真夏の中庭を眼下に見下ろしながら、月夜は言語化の弊害を受けていた。時刻は十二時三十五分。渡り廊下の手摺りに寄りかかって、時々吹き抜ける風に前髪を揺らしている。
ルーシとの関係については、これ以上考えないことにした。考えても仕方がないからだ。すなわち、彼を助けることで自分が不利益を被るとしても、放っておくことはできないというジレンマがある。したがって、もう、助けるしかない。それで自分が不利益を被っても構わない、という姿勢をとるしかないと判断した。
ルーシを傷つけたのは、ルンルンで間違いないだろうが、なぜ殺さずに傷つけただけなのか、疑問だった。
それは、ルゥラの場合にもそうだ。
ルゥラというのは、月夜が以前に接したことがある物の怪だ。接したことがあるというのは、明らかに控えめな表現であり、なぜそのような表現を用いるのか自分でも違和感があったが、ともかく、月夜は彼女と関係を持った。そして、ルゥラはルンルンに殺された。

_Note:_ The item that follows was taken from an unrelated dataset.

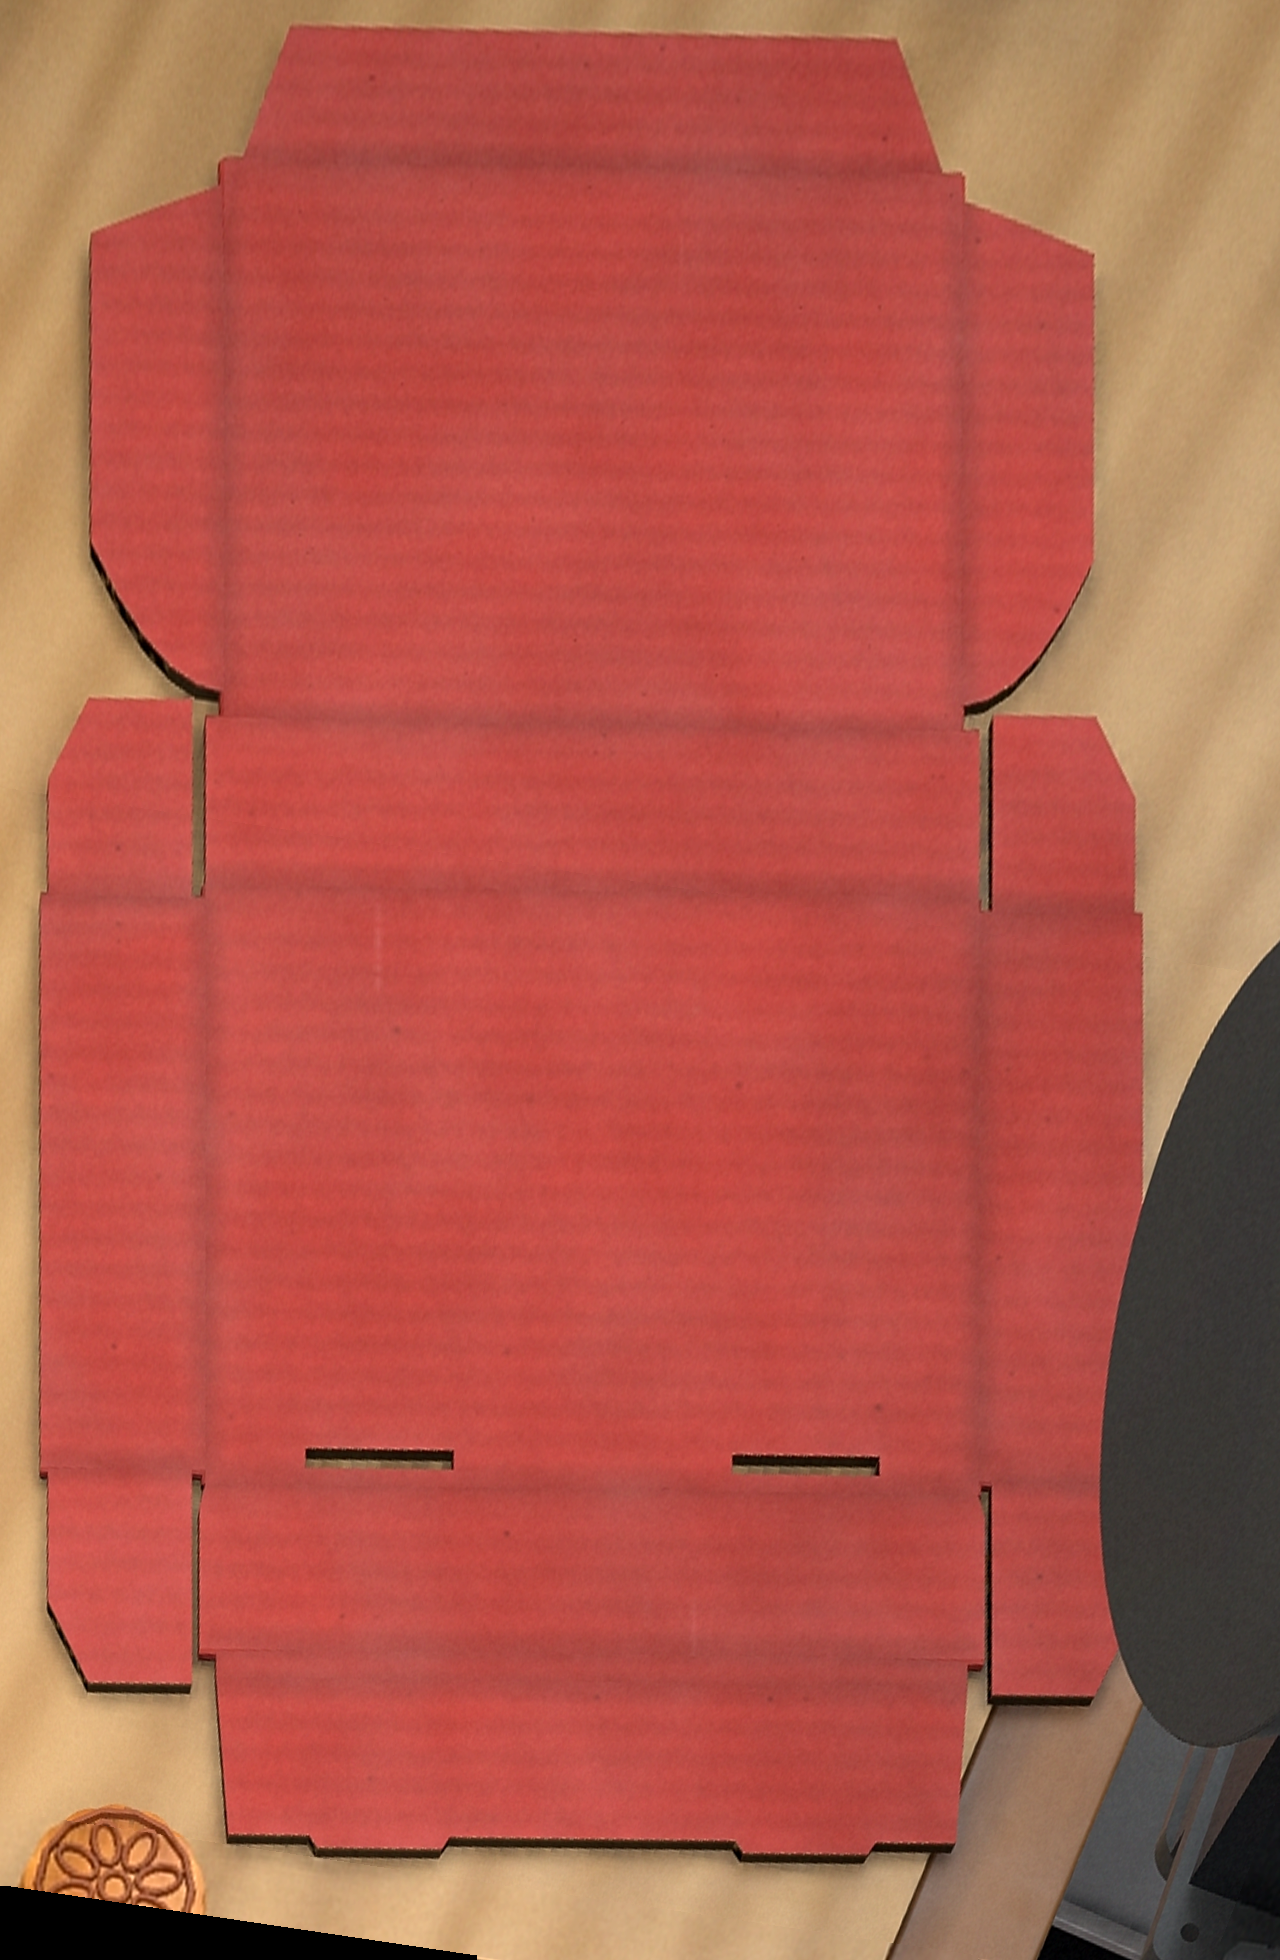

おそらく、ルンルンは、一度では物の怪を殺すことができないのではないか、と月夜は考えた。それ以外の理由が思いつかない。少しずつ蝕んでいくようなイメージだ。だから、毎回物の怪には傷だけが残される。その程度のダメージしか与えられないからだ。
あるいは、あえて一度で殺さないことに意味がある、という可能性もある。ルンルンは物の怪の力を奪うことが自分の目的だと話していた。その目的と何か関係があるかもしれない。
背後で音がして、振り返ると、女子生徒が一人転んでいた。
彼女は慌てて起き上がり、自分の脚を摩る。
膝の皮膚が擦り剥けて、血が滲み出ていた。
痛そうだ。
物の怪は、痛いと感じるのだろうか?
死んでいるのに、痛いと感じる意味はあるのだろうか?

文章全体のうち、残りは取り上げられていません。